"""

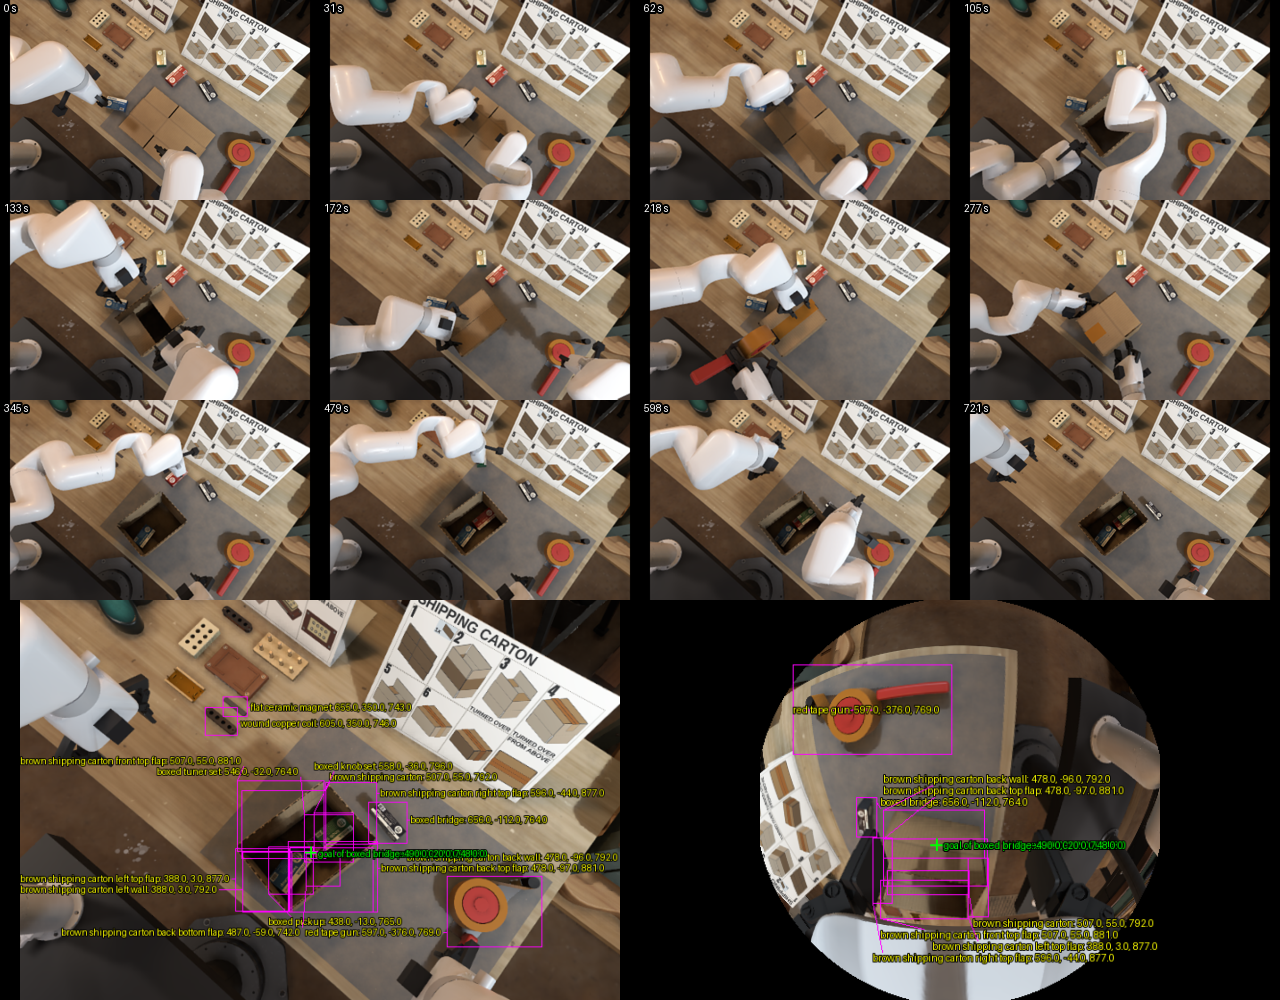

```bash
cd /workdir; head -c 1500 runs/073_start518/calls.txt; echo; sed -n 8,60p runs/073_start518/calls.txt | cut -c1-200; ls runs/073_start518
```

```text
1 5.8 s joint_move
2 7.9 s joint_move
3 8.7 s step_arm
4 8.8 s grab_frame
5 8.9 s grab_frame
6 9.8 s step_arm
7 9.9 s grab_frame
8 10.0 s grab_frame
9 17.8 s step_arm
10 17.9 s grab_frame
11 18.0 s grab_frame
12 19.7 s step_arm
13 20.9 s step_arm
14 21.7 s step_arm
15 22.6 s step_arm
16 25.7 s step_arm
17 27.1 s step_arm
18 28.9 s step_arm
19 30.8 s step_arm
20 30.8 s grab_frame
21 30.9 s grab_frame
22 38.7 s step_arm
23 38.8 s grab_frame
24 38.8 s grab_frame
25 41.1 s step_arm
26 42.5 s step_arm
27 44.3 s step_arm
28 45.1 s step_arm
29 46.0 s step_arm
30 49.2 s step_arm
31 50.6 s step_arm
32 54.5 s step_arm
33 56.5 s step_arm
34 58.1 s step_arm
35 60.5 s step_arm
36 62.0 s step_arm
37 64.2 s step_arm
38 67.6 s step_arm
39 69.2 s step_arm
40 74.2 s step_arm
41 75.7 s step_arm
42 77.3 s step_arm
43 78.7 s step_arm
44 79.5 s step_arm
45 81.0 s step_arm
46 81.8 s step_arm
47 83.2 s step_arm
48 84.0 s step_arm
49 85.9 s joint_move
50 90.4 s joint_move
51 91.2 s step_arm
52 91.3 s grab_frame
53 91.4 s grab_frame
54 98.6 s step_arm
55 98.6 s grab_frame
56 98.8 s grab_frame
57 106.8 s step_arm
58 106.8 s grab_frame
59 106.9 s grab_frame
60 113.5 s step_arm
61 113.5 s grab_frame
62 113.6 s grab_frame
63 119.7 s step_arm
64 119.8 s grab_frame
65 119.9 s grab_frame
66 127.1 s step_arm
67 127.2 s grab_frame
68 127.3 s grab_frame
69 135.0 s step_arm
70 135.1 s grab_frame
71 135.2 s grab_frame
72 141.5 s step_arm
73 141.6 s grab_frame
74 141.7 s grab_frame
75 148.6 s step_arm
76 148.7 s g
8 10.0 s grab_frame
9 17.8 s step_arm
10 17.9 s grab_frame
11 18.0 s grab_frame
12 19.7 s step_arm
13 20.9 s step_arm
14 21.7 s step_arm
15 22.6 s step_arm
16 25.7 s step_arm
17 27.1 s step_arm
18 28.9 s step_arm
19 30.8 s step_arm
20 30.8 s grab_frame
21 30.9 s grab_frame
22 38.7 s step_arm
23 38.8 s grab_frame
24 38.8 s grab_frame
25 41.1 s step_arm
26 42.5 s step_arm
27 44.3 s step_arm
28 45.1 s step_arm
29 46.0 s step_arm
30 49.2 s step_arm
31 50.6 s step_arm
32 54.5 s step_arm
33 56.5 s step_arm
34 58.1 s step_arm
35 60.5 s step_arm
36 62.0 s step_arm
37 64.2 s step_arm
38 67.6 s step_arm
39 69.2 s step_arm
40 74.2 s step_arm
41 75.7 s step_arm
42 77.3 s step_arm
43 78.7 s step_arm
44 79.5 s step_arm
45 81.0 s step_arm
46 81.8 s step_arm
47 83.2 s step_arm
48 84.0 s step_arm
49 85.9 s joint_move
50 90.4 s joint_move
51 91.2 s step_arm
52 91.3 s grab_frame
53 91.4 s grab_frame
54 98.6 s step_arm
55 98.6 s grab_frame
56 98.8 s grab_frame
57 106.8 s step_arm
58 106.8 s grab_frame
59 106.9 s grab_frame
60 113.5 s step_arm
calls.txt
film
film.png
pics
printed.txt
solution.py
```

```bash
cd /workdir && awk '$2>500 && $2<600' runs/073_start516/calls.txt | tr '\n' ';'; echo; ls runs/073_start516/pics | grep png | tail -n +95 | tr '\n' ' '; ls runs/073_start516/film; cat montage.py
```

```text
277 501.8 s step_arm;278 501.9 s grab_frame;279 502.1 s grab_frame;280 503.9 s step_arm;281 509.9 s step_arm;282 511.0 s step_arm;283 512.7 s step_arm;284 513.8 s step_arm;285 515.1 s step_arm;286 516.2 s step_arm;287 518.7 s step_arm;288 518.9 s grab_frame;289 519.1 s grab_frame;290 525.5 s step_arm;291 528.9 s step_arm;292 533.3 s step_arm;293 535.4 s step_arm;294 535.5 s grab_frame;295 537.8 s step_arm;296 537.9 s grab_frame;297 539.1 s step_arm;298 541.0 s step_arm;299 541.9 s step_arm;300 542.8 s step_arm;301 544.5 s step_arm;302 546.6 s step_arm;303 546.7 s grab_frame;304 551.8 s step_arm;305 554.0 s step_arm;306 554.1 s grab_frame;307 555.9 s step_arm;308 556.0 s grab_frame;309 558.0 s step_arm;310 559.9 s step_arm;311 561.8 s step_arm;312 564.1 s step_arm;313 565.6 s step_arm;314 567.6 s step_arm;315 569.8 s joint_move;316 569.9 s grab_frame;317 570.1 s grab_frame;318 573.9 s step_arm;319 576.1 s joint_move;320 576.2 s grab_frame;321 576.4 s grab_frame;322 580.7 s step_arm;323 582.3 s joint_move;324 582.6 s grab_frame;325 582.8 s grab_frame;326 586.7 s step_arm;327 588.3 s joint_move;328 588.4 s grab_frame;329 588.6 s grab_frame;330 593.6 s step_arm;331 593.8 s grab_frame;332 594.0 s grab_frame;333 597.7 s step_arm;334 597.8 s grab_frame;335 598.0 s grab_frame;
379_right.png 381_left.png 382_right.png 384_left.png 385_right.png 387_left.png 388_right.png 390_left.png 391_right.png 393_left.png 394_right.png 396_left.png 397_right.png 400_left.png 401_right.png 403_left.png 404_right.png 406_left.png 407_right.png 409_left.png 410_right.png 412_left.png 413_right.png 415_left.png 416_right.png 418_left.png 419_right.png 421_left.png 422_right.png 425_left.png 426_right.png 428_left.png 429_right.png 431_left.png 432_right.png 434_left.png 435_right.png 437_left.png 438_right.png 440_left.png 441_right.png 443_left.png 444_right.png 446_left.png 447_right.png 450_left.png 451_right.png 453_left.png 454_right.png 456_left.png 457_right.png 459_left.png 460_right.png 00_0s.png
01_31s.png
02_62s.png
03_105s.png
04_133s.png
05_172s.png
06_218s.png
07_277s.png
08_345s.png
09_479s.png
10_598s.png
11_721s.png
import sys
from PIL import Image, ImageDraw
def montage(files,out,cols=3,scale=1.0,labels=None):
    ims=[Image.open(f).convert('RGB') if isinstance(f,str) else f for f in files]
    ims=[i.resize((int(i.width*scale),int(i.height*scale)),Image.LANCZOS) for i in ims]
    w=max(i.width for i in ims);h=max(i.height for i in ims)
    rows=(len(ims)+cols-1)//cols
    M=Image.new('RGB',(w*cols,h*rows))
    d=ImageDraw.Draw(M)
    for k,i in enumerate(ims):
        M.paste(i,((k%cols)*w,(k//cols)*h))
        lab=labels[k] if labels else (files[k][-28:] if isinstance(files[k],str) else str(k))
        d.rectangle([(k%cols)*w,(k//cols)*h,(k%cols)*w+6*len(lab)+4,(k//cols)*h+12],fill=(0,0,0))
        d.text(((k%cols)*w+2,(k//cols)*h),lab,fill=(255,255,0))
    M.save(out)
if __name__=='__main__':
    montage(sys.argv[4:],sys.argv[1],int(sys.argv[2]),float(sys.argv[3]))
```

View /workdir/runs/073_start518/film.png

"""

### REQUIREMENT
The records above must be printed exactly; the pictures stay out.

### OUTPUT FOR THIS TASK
```bash
cd /workdir; head -c 1500 runs/073_start518/calls.txt; echo; sed -n 8,60p runs/073_start518/calls.txt | cut -c1-200; ls runs/073_start518
```

```text
1 5.8 s joint_move
2 7.9 s joint_move
3 8.7 s step_arm
4 8.8 s grab_frame
5 8.9 s grab_frame
6 9.8 s step_arm
7 9.9 s grab_frame
8 10.0 s grab_frame
9 17.8 s step_arm
10 17.9 s grab_frame
11 18.0 s grab_frame
12 19.7 s step_arm
13 20.9 s step_arm
14 21.7 s step_arm
15 22.6 s step_arm
16 25.7 s step_arm
17 27.1 s step_arm
18 28.9 s step_arm
19 30.8 s step_arm
20 30.8 s grab_frame
21 30.9 s grab_frame
22 38.7 s step_arm
23 38.8 s grab_frame
24 38.8 s grab_frame
25 41.1 s step_arm
26 42.5 s step_arm
27 44.3 s step_arm
28 45.1 s step_arm
29 46.0 s step_arm
30 49.2 s step_arm
31 50.6 s step_arm
32 54.5 s step_arm
33 56.5 s step_arm
34 58.1 s step_arm
35 60.5 s step_arm
36 62.0 s step_arm
37 64.2 s step_arm
38 67.6 s step_arm
39 69.2 s step_arm
40 74.2 s step_arm
41 75.7 s step_arm
42 77.3 s step_arm
43 78.7 s step_arm
44 79.5 s step_arm
45 81.0 s step_arm
46 81.8 s step_arm
47 83.2 s step_arm
48 84.0 s step_arm
49 85.9 s joint_move
50 90.4 s joint_move
51 91.2 s step_arm
52 91.3 s grab_frame
53 91.4 s grab_frame
54 98.6 s step_arm
55 98.6 s grab_frame
56 98.8 s grab_frame
57 106.8 s step_arm
58 106.8 s grab_frame
59 106.9 s grab_frame
60 113.5 s step_arm
61 113.5 s grab_frame
62 113.6 s grab_frame
63 119.7 s step_arm
64 119.8 s grab_frame
65 119.9 s grab_frame
66 127.1 s step_arm
67 127.2 s grab_frame
68 127.3 s grab_frame
69 135.0 s step_arm
70 135.1 s grab_frame
71 135.2 s grab_frame
72 141.5 s step_arm
73 141.6 s grab_frame
74 141.7 s grab_frame
75 148.6 s step_arm
76 148.7 s g
8 10.0 s grab_frame
9 17.8 s step_arm
10 17.9 s grab_frame
11 18.0 s grab_frame
12 19.7 s step_arm
13 20.9 s step_arm
14 21.7 s step_arm
15 22.6 s step_arm
16 25.7 s step_arm
17 27.1 s step_arm
18 28.9 s step_arm
19 30.8 s step_arm
20 30.8 s grab_frame
21 30.9 s grab_frame
22 38.7 s step_arm
23 38.8 s grab_frame
24 38.8 s grab_frame
25 41.1 s step_arm
26 42.5 s step_arm
27 44.3 s step_arm
28 45.1 s step_arm
29 46.0 s step_arm
30 49.2 s step_arm
31 50.6 s step_arm
32 54.5 s step_arm
33 56.5 s step_arm
34 58.1 s step_arm
35 60.5 s step_arm
36 62.0 s step_arm
37 64.2 s step_arm
38 67.6 s step_arm
39 69.2 s step_arm
40 74.2 s step_arm
41 75.7 s step_arm
42 77.3 s step_arm
43 78.7 s step_arm
44 79.5 s step_arm
45 81.0 s step_arm
46 81.8 s step_arm
47 83.2 s step_arm
48 84.0 s step_arm
49 85.9 s joint_move
50 90.4 s joint_move
51 91.2 s step_arm
52 91.3 s grab_frame
53 91.4 s grab_frame
54 98.6 s step_arm
55 98.6 s grab_frame
56 98.8 s grab_frame
57 106.8 s step_arm
58 106.8 s grab_frame
59 106.9 s grab_frame
60 113.5 s step_arm
calls.txt
film
film.png
pics
printed.txt
solution.py
```

```bash
cd /workdir && awk '$2>500 && $2<600' runs/073_start516/calls.txt | tr '\n' ';'; echo; ls runs/073_start516/pics | grep png | tail -n +95 | tr '\n' ' '; ls runs/073_start516/film; cat montage.py
```

```text
277 501.8 s step_arm;278 501.9 s grab_frame;279 502.1 s grab_frame;280 503.9 s step_arm;281 509.9 s step_arm;282 511.0 s step_arm;283 512.7 s step_arm;284 513.8 s step_arm;285 515.1 s step_arm;286 516.2 s step_arm;287 518.7 s step_arm;288 518.9 s grab_frame;289 519.1 s grab_frame;290 525.5 s step_arm;291 528.9 s step_arm;292 533.3 s step_arm;293 535.4 s step_arm;294 535.5 s grab_frame;295 537.8 s step_arm;296 537.9 s grab_frame;297 539.1 s step_arm;298 541.0 s step_arm;299 541.9 s step_arm;300 542.8 s step_arm;301 544.5 s step_arm;302 546.6 s step_arm;303 546.7 s grab_frame;304 551.8 s step_arm;305 554.0 s step_arm;306 554.1 s grab_frame;307 555.9 s step_arm;308 556.0 s grab_frame;309 558.0 s step_arm;310 559.9 s step_arm;311 561.8 s step_arm;312 564.1 s step_arm;313 565.6 s step_arm;314 567.6 s step_arm;315 569.8 s joint_move;316 569.9 s grab_frame;317 570.1 s grab_frame;318 573.9 s step_arm;319 576.1 s joint_move;320 576.2 s grab_frame;321 576.4 s grab_frame;322 580.7 s step_arm;323 582.3 s joint_move;324 582.6 s grab_frame;325 582.8 s grab_frame;326 586.7 s step_arm;327 588.3 s joint_move;328 588.4 s grab_frame;329 588.6 s grab_frame;330 593.6 s step_arm;331 593.8 s grab_frame;332 594.0 s grab_frame;333 597.7 s step_arm;334 597.8 s grab_frame;335 598.0 s grab_frame;
379_right.png 381_left.png 382_right.png 384_left.png 385_right.png 387_left.png 388_right.png 390_left.png 391_right.png 393_left.png 394_right.png 396_left.png 397_right.png 400_left.png 401_right.png 403_left.png 404_right.png 406_left.png 407_right.png 409_left.png 410_right.png 412_left.png 413_right.png 415_left.png 416_right.png 418_left.png 419_right.png 421_left.png 422_right.png 425_left.png 426_right.png 428_left.png 429_right.png 431_left.png 432_right.png 434_left.png 435_right.png 437_left.png 438_right.png 440_left.png 441_right.png 443_left.png 444_right.png 446_left.png 447_right.png 450_left.png 451_right.png 453_left.png 454_right.png 456_left.png 457_right.png 459_left.png 460_right.png 00_0s.png
01_31s.png
02_62s.png
03_105s.png
04_133s.png
05_172s.png
06_218s.png
07_277s.png
08_345s.png
09_479s.png
10_598s.png
11_721s.png
import sys
from PIL import Image, ImageDraw
def montage(files,out,cols=3,scale=1.0,labels=None):
    ims=[Image.open(f).convert('RGB') if isinstance(f,str) else f for f in files]
    ims=[i.resize((int(i.width*scale),int(i.height*scale)),Image.LANCZOS) for i in ims]
    w=max(i.width for i in ims);h=max(i.height for i in ims)
    rows=(len(ims)+cols-1)//cols
    M=Image.new('RGB',(w*cols,h*rows))
    d=ImageDraw.Draw(M)
    for k,i in enumerate(ims):
        M.paste(i,((k%cols)*w,(k//cols)*h))
        lab=labels[k] if labels else (files[k][-28:] if isinstance(files[k],str) else str(k))
        d.rectangle([(k%cols)*w,(k//cols)*h,(k%cols)*w+6*len(lab)+4,(k//cols)*h+12],fill=(0,0,0))
        d.text(((k%cols)*w+2,(k//cols)*h),lab,fill=(255,255,0))
    M.save(out)
if __name__=='__main__':
    montage(sys.argv[4:],sys.argv[1],int(sys.argv[2]),float(sys.argv[3]))
```

View /workdir/runs/073_start518/film.png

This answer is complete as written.